Trailblazing WWII Pilot Remembered for Her Pluck

January 14, 2012

Geri Nyman wasn’t a typical vet. In the early 1940s, she was one of the first female pilots who flew transport and training missions across the country -- while the men were away at war. 

PETER O'DOWD: Geraldine Nyman was a WASP. That’s Women Air Force Service Pilot.  And the Casa Grande resident was one of just over a thousand who earned that distinction between 1942 and 1944.

BRUCE NYMAN: She did so much, but I think she’s going to be remembered by the war.

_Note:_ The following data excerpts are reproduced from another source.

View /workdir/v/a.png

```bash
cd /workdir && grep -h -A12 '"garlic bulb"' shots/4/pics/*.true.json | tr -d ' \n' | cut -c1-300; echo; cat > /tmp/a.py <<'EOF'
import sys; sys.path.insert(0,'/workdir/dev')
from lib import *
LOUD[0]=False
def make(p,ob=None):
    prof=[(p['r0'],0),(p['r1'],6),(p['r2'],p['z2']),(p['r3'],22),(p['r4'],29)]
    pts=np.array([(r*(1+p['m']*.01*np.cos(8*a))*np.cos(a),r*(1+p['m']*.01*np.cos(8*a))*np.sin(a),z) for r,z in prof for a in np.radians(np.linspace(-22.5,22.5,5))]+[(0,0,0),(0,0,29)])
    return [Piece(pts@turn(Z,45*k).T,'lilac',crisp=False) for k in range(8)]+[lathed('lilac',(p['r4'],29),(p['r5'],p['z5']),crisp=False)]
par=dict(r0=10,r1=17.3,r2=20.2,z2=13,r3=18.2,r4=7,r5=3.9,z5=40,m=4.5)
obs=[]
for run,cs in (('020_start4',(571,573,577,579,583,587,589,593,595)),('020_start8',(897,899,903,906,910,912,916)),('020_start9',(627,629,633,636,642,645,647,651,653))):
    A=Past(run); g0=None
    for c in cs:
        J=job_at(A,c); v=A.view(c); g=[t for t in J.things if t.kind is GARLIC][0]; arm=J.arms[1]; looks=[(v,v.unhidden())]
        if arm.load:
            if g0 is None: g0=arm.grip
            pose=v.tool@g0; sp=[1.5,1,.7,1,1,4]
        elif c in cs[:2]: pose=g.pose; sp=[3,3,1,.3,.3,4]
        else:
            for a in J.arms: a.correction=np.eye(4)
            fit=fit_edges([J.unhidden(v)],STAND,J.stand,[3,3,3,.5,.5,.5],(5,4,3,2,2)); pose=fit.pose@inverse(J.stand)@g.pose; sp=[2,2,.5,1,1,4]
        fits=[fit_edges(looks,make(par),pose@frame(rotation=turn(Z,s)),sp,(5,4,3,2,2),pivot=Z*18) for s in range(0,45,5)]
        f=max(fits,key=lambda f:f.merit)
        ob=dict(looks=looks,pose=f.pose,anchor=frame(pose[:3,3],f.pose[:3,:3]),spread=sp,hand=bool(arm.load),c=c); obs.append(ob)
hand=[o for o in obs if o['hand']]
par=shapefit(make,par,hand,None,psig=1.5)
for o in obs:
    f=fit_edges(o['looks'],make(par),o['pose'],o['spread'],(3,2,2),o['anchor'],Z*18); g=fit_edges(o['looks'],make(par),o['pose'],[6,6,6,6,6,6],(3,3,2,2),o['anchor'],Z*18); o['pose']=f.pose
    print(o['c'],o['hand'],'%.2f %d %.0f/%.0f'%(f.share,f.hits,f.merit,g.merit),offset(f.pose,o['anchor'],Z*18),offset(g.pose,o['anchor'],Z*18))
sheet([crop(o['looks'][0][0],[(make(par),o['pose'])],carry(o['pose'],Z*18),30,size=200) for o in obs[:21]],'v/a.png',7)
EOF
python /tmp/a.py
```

O'DOWD: Bruce Nyman will remember his mother Saturday afternoon at a memorial service. Geri was 91 years old. And the way Bruce tells it, those years were full of excitement. She crashed four times during her military service.  

BRUCE NYMAN: Well, one wasn’t a crash. The wheel fell off on take off.

O'DOWD: If it was in the military’s fleet, Nyman flew it. Bombers, fighters, test planes. She ferried them  from factories in Long Beach to the East Coast. She pulled targets behind her planes so that soldiers on the ground could practice firing live rounds at the aircraft above. She was shot in the arm once. In the early 1940s, so many American men were fighting abroad that women were asked to fill these jobs. Bruce Nyman remembers the time his mother was flying from California to Luke Air Force Base. She got lost in a storm, and ended up at Fort Huachuca in Southern Arizona.

BRUCE NYMAN: So she landed and all of a sudden she’s meeting with a squad of men who came out with their rifles pointed at her. The commander in charge says what flyboy let you fly his plane. She was mad. She said, you know there’s a war on and women are involved in it too. She said I need a bathroom, I need directions and I need fuel. All they did was point. Go that way.

NANCY PARRISH: The standard for excellence for women, was so much higher than it was for any man.

ODOWD: Nancy Parrish is executive director of Wings Across America, and she’s done extensive research on the WASPs. Her own mother flew the B-26 bomber. Parrish says if a WASP died in the line of duty -- and nearly 40 did -- she wouldn’t receive the military honors as men. The family had to pay for the burial. Full military recognition didn’t come until the 1970s. So the WASPs were trailblazers. Geri Nyman, especially. Parrish says Nyman was in the first graduating class of 1942.

NANCY PARRISH: And Geri, as a member of that first class, you’re always wanting to know, you were the first ones, you were guinea pigs, how was it? So much of Geri’s life she spent helping other people. She didn’t spend a lot of time talking about her accomplishments. She went out and did stuff.

O'DOWD: That’s putting it mildly for a woman of her generation. Nyman flew planes for smoke jumpers in the Western United States. She was a city councilwoman in Wallace, Idaho. She owned and managed a dime store. Later, after moving to Arizona, Bruce Nyman says his mother helped managed Barry Goldwater’s senate campaign in Pinal County. But it was the WASPs that she cherished most.

BRUCE NYMAN: She was always very proud. She was an excellent pilot.

O'DOWD: Nyman will be buried in North Idaho this summer -- with military honors. For KJZZ, I’m Peter O’Dowd.